It had grown cold. The broken window was letting the elements in. Jack stayed where he was. His mind was churning. Working things out. Planning.
He could get to Djibouti the same way Siobhan had. That was the easy bit. Finding her would be more difficult; and finding her before she got transport into Somalia even more so. He knew nobody in-country and locating a fixer who could sort him out with the equipment he needed would take time. No. Following Siobhan to Djibouti would be pointless. Finding her in Mogadishu was riskier – but perhaps achievable. There were a limited number of places where Westerners could stay. Where
anyone
could stay. Yes, if he could make it into the Somali capital, he had a better chance of locating Siobhan and then getting her the hell out of there.
Jack sat himself down at the laptop again and brought up a map of East Africa. He picked up the shape of Somalia’s angular coastline, then examined the borders. Djibouti to the north, Ethiopia to the west. Somalia’s long western border was a violent badland populated by dissolute Ethiopian troops and African mercenaries who’d slaughter anyone if the price was right, or who got in the way of their primary objective of looting or raping. The Ethiopian border was Somalia’s longest, and it was porous. With a decent fixer, an SAS unit and the appropriate weaponry, it could be crossed. But to try it alone would be stupidity.
Which left the southern border with Kenya – a country he knew well from a stint he’d spent there training Kenyan troops. He could be on a flight to Nairobi within hours, and the internal flight system was reasonable. All he needed then was a fixer. Someone discreet. Someone with the local knowledge that would enable him to get tooled up and in-country.

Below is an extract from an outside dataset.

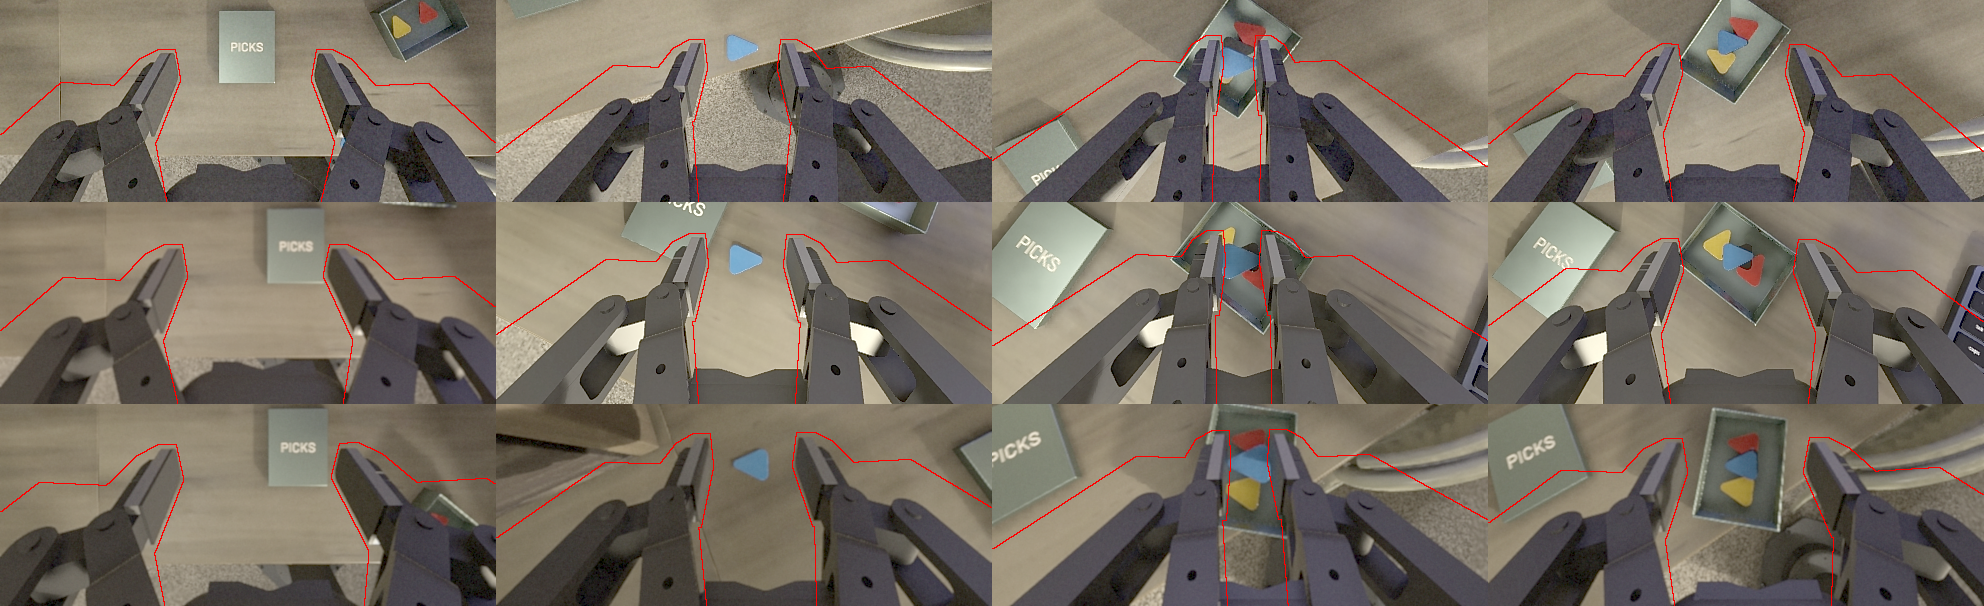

A face rose in his mind. It was deeply lined and grizzled, the skin tanned like leather, the hair gun-metal grey and cropped – at least it had been last time Jack had seen it. Jack hadn’t seen this man for years, but rumours of his whereabouts occasionally reached him. It wouldn’t take long to find out if they were true. He scrolled through the contacts on his phone until he found the number he was looking for: Lew Miller, an ex-Delta Force operator who was now enjoying his retirement taking rich tourists game fishing off the west coast of Florida and fleecing them for the privilege. Lew never changed. Jack just hoped he was by his phone and not screwing whichever of his female clients were tanned and buxom enough to pass his undemanding criteria.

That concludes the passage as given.